His father grunted, not with absolute displeasure, but suspiciously.
"How about Blodgett?" he asked.
"Blodgett? Have you heard about that? Who told you?"
"Never mind. You didn't. Nothing in your letter about it."
"It wasn't worth mentioning," replied Austen. "Tyner and the boys liked it
pretty well, but I didn't think you'd be interested. It was a local affair."
"Not interested! Not worth mentioning!" exclaimed the Honourable Hilary,
outraged to discover that his son was modestly deprecating an achievement
instead of defending a crime. "Godfrey! murder ain't worth mentioning, I
presume."
"Not when it isn't successful," said Austen. "If Blodgett had succeeded, I
guess you'd have heard of it before you did."

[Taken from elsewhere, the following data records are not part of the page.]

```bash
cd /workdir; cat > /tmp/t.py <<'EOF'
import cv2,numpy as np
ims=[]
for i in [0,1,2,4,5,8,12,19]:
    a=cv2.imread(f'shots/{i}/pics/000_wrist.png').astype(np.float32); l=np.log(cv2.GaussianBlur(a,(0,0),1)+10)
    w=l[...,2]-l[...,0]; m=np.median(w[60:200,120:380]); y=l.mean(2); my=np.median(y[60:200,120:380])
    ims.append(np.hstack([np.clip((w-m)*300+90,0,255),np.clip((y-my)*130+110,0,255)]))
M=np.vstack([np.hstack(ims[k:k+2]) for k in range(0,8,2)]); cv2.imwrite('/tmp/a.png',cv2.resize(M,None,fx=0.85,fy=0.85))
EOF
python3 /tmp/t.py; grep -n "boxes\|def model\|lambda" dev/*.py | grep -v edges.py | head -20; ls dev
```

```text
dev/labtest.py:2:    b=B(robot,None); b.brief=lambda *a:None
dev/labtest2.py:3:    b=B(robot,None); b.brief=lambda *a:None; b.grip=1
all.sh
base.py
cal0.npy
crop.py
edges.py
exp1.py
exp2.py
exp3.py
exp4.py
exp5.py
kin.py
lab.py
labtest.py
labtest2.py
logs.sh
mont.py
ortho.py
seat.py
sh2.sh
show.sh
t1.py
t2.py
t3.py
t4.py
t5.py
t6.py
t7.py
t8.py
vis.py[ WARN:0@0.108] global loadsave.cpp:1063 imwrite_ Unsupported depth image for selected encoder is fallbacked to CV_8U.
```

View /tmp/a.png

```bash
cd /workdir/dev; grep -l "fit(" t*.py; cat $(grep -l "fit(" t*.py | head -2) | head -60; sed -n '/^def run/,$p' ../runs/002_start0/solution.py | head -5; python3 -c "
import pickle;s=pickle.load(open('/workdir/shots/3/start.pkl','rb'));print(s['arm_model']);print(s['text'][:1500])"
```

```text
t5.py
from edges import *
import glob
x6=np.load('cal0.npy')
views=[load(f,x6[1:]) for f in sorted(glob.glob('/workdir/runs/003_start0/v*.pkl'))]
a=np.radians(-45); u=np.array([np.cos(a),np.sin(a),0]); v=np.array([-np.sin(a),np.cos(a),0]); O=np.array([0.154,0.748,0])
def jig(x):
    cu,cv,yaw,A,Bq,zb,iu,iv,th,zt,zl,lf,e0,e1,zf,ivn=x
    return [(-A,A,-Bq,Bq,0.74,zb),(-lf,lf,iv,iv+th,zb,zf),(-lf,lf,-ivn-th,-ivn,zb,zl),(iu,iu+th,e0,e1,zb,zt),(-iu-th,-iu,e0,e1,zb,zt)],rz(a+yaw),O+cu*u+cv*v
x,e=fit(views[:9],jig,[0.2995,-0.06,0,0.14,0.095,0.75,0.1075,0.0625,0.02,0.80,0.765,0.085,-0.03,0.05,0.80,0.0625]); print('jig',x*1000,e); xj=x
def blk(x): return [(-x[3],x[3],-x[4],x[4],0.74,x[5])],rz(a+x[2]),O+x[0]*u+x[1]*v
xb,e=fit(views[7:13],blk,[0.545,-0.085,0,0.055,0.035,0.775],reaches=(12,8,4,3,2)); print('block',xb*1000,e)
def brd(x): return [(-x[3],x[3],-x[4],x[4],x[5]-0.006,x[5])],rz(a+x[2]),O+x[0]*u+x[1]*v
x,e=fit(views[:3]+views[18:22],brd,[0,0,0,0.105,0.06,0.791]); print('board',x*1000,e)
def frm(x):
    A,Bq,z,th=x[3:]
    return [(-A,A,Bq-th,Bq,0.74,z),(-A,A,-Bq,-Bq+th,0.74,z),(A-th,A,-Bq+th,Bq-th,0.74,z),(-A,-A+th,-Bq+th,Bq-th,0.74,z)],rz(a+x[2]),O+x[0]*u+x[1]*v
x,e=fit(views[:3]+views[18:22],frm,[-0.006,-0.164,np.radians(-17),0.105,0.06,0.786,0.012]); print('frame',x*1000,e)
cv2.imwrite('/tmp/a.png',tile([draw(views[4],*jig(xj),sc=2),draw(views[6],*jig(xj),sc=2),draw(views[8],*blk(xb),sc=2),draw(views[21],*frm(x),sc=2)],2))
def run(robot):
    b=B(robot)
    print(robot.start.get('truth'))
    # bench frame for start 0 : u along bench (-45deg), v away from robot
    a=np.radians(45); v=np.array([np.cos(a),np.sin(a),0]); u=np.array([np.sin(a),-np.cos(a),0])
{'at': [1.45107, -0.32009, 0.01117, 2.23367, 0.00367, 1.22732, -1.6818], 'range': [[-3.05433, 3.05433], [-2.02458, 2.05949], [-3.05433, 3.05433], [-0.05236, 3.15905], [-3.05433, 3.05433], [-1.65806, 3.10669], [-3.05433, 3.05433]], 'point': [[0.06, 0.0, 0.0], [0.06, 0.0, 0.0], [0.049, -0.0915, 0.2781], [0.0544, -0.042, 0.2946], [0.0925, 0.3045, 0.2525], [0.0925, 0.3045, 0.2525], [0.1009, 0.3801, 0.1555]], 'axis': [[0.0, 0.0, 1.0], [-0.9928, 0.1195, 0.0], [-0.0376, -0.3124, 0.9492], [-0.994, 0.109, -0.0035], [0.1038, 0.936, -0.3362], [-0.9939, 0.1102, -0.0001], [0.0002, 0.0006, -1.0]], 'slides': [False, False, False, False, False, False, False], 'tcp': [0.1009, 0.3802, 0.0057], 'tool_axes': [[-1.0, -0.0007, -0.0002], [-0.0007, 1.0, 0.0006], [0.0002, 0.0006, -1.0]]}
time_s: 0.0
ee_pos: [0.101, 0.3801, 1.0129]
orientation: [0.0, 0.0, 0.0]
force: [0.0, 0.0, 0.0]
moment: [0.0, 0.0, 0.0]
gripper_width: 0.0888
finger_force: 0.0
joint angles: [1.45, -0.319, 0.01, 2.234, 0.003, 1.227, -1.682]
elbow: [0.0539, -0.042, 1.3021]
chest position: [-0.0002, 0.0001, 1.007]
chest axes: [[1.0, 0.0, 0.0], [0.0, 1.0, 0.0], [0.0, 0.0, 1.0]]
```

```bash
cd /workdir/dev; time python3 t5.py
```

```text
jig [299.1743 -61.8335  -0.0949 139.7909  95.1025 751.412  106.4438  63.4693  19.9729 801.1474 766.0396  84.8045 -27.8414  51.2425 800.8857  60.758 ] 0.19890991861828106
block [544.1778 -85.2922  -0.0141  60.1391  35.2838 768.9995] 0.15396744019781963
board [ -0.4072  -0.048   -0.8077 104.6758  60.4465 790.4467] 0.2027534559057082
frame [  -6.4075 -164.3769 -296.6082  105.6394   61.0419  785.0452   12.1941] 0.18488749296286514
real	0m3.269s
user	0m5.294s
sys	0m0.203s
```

"Do you mean to say this Blodgett tried to kill you?" demanded the Honourable
Hilary.
"Yes," said his son, "and I've never understood why he didn't. He's a good
deal better shot than I am."
The Honourable Hilary grunted, and sat down on a bucket and carefully
prepared a piece of Honey Dew. He was surprised and agitated.
"Then why are you a fugitive from justice if you were acting in
self-defence?" he inquired.
"Well, you see there were no witnesses, except a Mexican of Blodgett's, and
Blodgett runs the Pepper County machine for the railroad out there. I'd been
wanting to come East and have a look at you for some time, and I thought I might
as well come now."
"How did this—this affair start?" asked Mr. Vane.
"Blodgett was driving in some of Tyner's calves, and I caught him. I told him
what I thought of him, and he shot at me through his pocket. That was all."
"All! You shot him, didn't you?"
"I was lucky enough to hit him first," said Austen.
Extraordinary as it may seem, the Honourable Hilary experienced a sense of
pride.
"Where did you hit him?" he asked.
It was Euphrasia who took matters in her own hands and killed the fatted
calf, and the meal to which they presently sat down was very different from the
frugal suppers Mr. Vane usually had. But he made no comment. It is perhaps not
too much to say that he would have been distinctly disappointed had it been
otherwise. There was Austen's favourite pie, and Austen's favourite cake, all
inherited from the Austens, who had thought more of the fleshpots than people
should. And the prodigal did full justice to the occasion.